I will agree with WA when they say that emotional abuse can often be more destructive than physical violence. Emotional abuse tends to be a much longer term drip, drip, drip thing whereas violence can come out of the blue and be seen as an aberation that is apologised for and swept under the carpet. But emotional abuse doesn't need strong muscles.

As I said earlier about looking at the emotional abuse heaped on MN members by their mothers, sisters, MILs etc, I think that women are well represented among emotional abusers. Indeed, my personal belief is that is that roughly as many women are emotionally abusive as men although, in both cases, abusers are a minority of the overall population.

Snorbs · 24/08/2010 11:11

Elephantsandmiasmas, where has anyone tried to argue 'that women are "just as violent"' as men?

All I've said is that some women commit DV although I have repeatedly acknowledged that men do it more.
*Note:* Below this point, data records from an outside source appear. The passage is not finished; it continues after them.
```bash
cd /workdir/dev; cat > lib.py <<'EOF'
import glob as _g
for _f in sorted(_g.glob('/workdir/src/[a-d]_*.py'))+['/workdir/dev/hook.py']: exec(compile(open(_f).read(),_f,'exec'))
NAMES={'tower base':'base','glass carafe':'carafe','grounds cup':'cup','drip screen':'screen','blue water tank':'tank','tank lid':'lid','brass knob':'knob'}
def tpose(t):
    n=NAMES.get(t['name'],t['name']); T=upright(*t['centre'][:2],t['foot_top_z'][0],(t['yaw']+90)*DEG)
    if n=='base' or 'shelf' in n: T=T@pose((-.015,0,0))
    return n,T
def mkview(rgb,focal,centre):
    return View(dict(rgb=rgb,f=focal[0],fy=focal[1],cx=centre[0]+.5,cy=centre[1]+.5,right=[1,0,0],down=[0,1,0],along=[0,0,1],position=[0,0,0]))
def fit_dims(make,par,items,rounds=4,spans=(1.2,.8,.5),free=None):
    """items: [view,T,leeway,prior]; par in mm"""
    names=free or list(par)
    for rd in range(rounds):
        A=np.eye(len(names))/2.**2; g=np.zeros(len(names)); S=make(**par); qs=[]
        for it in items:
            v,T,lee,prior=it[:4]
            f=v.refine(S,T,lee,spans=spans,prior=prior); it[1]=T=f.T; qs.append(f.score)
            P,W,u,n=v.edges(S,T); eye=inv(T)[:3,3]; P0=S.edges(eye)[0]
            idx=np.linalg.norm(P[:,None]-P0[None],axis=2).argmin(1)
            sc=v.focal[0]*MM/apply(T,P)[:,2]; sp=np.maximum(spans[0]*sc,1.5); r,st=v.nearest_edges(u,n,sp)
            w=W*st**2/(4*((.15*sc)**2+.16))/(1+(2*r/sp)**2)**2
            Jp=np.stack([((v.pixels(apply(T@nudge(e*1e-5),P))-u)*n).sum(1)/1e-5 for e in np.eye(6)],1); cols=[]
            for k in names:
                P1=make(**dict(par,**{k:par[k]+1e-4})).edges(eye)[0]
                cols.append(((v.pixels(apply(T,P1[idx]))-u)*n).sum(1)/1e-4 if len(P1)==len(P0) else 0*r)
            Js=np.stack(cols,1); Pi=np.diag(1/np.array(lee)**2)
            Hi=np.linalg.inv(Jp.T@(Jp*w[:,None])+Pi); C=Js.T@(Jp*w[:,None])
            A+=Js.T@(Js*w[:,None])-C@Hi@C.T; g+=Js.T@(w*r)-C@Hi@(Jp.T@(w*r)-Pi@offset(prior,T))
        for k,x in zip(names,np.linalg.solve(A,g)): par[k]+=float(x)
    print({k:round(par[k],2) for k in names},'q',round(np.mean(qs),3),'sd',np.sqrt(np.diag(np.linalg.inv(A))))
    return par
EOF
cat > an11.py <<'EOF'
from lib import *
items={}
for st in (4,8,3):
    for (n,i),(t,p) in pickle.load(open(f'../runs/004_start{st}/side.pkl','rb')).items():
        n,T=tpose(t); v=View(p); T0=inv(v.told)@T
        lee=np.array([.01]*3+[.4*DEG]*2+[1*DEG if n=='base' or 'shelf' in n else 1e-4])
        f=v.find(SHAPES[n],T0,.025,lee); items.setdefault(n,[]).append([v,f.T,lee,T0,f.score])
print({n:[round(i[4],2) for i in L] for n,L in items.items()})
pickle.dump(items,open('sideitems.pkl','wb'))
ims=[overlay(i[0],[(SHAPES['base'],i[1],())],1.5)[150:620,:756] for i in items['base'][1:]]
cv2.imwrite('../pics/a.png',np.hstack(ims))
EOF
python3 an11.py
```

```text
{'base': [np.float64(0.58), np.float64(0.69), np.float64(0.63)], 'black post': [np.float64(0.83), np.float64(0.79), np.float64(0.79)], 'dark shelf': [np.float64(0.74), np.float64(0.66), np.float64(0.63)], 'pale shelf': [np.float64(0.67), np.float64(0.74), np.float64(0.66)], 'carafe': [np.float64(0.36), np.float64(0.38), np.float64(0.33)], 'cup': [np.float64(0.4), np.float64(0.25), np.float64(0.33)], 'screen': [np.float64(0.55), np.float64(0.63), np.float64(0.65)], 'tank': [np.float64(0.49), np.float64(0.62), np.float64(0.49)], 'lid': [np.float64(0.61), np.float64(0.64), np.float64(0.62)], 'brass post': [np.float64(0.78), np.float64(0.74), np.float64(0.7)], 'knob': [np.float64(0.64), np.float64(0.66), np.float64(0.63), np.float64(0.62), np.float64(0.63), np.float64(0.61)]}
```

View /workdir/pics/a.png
But that's all from me for the moment, as I've got to go and do Family Things. I will return to this later.

ElephantsAndMiasmas · 24/08/2010 11:34

Not you, Snorbs. But you must have heard it as it is an incredibly common line - "actually women are just as violent as men"/"commit as much DV as men" -

HerBeatitude · 24/08/2010 13:28

I think we need to bear in mind the context in which DV is committed by and against men and women as well.

I can't remember the exact figures, but is it a third of young men who when asked, agree that it is OK to hit a woman if she annoys you enough? And that a large percentage of young women are also in agreement?

That is a very different context to the one in which women are violent to men - I don't think you'll get anything like a third of people saying that's OK. When a woman is a violent abuser, we all recognise her behaviour as aberrant; when a man is, there are a large number of people out there who genuinely think that the victim must have deserved it, or that the perpetrator just went a bit OTT, but the psychology and attitudes behind his behaviour are basically accepted as reasonably normal on the continuum of behaviour.

I don't think you can compare male vs female DV, either as perpetrators or abusers, unless you bear in mind all the time, how differently men and women actually behave and are treated in society. It's supremely dishonest and simplistic to say it's the same thing. That's not to say that one's a problem and the other isn't - obviously both are a problem - but without context, it's all pretty meaningless IMO.

HerBeatitude · 24/08/2010 13:36

Oh think what I'm trying to say there is tht DV against women has to be considered as part of the general oppression of women as a class, as it taps into ideas about women being responsible for men's behaviour, asking for it, etc. (And the victims themselves internalise these attitudes). Whereas DV against men is obviously grotesque and wrong, but it is not part and parcel of a systematic oppression of men as a class.